Causes of lower back pain after hip replacement surgery

I compiled this information from various sources, because my father has had a hip replacement operation, and has been suffering from lower back pain during convalescence. I’m posting it here just in case it could be useful to someone else.

Tiredness and lower back pain after hip replacement surgery

The surgery involves the cutting and manipulation not only of bone but also of soft tissues such as muscles, tendons, nerves, and the capsule that encloses the joint. Such an invasive procedure is tough on the body, and recovering from it takes time. It is normal to be tired; your normal energy levels will return day by day. Don’t be too aggressive in exercising. Your body is working to recover and heal from the surgery even while you are resting.
Lower back pain may be caused by asymmetry in the power of thigh, abdominal and back muscles.

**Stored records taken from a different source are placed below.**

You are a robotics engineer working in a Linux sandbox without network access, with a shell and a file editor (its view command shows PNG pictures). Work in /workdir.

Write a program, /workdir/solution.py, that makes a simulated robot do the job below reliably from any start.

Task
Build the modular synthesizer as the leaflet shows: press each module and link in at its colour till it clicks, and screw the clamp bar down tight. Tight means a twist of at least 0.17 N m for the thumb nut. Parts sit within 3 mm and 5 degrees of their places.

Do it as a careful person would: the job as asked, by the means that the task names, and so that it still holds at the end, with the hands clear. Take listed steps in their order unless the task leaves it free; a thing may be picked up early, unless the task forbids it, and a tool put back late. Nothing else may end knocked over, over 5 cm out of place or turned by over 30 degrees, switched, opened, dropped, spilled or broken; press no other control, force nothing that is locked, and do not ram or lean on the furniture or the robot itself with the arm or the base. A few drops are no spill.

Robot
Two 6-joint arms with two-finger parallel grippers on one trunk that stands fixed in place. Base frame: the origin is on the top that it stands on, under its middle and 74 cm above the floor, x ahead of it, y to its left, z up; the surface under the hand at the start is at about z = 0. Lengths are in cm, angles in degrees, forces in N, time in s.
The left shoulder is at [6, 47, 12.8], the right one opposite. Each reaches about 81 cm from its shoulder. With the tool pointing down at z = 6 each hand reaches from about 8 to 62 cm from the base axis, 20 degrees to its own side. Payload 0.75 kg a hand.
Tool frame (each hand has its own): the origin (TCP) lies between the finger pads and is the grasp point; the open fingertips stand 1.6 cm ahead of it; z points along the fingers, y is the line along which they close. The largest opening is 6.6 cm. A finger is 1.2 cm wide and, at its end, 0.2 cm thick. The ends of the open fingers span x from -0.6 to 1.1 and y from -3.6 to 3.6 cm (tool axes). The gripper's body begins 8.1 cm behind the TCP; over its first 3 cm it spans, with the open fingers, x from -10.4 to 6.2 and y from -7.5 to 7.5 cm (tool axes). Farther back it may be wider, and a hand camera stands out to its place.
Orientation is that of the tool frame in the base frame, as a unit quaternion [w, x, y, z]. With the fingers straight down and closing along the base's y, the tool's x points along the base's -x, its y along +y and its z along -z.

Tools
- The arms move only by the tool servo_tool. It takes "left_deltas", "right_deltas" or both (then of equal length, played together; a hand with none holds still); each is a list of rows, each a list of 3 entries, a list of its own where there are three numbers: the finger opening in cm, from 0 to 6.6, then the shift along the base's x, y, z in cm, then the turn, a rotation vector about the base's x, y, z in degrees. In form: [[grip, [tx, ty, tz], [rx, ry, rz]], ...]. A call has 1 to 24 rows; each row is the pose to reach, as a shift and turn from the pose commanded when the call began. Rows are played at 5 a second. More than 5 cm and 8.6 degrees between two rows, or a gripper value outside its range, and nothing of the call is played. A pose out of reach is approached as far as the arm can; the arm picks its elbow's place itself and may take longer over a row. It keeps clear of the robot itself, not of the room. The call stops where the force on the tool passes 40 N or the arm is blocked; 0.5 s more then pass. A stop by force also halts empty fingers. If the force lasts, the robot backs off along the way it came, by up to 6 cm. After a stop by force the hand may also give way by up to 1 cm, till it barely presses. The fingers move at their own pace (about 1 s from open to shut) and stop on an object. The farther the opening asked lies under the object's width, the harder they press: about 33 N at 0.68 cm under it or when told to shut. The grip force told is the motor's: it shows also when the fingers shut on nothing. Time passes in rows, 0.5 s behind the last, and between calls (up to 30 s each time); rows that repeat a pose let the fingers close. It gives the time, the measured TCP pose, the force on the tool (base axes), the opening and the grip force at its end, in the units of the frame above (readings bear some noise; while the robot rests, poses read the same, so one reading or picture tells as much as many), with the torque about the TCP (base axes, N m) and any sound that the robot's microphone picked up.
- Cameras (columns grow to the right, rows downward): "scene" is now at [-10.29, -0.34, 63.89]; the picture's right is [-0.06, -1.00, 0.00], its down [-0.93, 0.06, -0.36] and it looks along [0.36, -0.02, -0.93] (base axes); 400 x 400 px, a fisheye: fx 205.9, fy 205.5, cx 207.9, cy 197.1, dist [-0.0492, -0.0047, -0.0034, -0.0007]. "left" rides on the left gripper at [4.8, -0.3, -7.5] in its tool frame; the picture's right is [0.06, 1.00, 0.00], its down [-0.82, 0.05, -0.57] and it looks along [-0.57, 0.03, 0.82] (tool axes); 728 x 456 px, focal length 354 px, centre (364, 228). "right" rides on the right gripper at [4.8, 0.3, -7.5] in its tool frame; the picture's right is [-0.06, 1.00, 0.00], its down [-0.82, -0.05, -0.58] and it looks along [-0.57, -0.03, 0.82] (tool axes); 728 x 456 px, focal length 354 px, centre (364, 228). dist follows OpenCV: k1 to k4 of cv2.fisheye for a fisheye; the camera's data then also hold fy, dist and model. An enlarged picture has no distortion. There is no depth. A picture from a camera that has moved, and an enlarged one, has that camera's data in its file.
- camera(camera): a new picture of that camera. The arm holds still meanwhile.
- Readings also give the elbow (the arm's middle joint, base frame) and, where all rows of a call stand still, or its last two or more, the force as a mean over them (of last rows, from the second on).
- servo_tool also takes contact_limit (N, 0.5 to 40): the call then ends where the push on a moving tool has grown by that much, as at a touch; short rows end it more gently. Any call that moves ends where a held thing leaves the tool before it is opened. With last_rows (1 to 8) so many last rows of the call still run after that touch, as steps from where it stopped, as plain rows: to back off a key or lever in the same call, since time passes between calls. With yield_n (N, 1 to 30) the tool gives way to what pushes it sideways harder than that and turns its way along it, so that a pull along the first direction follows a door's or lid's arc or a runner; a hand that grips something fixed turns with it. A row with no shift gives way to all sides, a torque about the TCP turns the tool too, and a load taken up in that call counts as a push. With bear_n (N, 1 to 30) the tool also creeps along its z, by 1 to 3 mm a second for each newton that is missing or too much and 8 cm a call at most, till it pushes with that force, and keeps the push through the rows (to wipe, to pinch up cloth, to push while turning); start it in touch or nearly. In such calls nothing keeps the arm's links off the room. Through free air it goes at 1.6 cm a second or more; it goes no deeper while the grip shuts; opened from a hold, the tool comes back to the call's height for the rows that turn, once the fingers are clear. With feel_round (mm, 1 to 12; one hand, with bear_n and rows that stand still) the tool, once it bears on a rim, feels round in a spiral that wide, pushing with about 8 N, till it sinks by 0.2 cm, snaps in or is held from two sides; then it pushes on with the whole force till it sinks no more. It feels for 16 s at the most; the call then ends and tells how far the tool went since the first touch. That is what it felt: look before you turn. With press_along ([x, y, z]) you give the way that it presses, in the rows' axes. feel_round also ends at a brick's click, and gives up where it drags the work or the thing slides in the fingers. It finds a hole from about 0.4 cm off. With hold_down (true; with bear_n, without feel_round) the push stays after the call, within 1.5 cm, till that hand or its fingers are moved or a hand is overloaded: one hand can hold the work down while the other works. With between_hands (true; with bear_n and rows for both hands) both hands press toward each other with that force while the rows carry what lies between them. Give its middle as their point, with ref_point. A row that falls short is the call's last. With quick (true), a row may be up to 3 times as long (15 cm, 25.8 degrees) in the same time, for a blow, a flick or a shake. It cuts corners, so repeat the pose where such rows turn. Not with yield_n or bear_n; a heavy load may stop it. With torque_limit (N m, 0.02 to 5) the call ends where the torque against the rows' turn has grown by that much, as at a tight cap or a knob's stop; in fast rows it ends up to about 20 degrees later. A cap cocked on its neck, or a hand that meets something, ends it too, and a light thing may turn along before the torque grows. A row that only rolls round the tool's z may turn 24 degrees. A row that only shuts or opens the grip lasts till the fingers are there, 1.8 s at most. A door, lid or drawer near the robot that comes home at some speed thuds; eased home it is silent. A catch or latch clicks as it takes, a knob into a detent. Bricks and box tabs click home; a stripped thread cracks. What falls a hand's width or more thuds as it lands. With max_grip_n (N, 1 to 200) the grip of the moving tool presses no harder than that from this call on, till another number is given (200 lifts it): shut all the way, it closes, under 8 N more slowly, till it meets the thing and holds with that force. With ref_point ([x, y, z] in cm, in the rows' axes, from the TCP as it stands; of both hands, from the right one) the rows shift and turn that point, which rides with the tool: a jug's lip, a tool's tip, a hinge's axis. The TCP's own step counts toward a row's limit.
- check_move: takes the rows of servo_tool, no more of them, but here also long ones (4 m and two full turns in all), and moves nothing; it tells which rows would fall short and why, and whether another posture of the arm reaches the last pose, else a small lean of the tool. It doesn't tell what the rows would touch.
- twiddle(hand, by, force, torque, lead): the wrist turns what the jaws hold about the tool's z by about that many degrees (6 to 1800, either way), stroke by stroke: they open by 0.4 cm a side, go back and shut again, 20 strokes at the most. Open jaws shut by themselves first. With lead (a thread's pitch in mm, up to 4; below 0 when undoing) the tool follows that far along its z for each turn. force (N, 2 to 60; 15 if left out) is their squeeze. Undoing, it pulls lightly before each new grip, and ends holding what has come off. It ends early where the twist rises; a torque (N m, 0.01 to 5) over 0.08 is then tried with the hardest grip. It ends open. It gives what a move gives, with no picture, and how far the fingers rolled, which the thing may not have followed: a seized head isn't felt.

Before surgery you were walking asymmetrically (your body was trying to reduce pain by restricting certain movements) and so you will have unconsciously decreased the power of certain muscles, because you used them less on one side. In addition, it is likely that your leg length is now slightly different. This in itself can cause lower back pain. Gradually, as you become more mobile, you will equalize muscle strength and lessen the strain on the lower back.
Something else that happens in hip replacement surgery is that the iliopsoas muscle running from your pelvis to your thigh gets traumatized. This can cause a degree of pelvic tilt for many weeks after surgery, as the iliopsoas remains in a state of contraction, causing imbalance. You may have the sensation of one leg being longer than the other, and this can be caused by this sort of contraction.
In some movements, your low back may tend to bend inwards (arching) as you perform the movement, causing lower back pain. It may help to tighten your stomach muscles during the movement; this helps keep the spine straight.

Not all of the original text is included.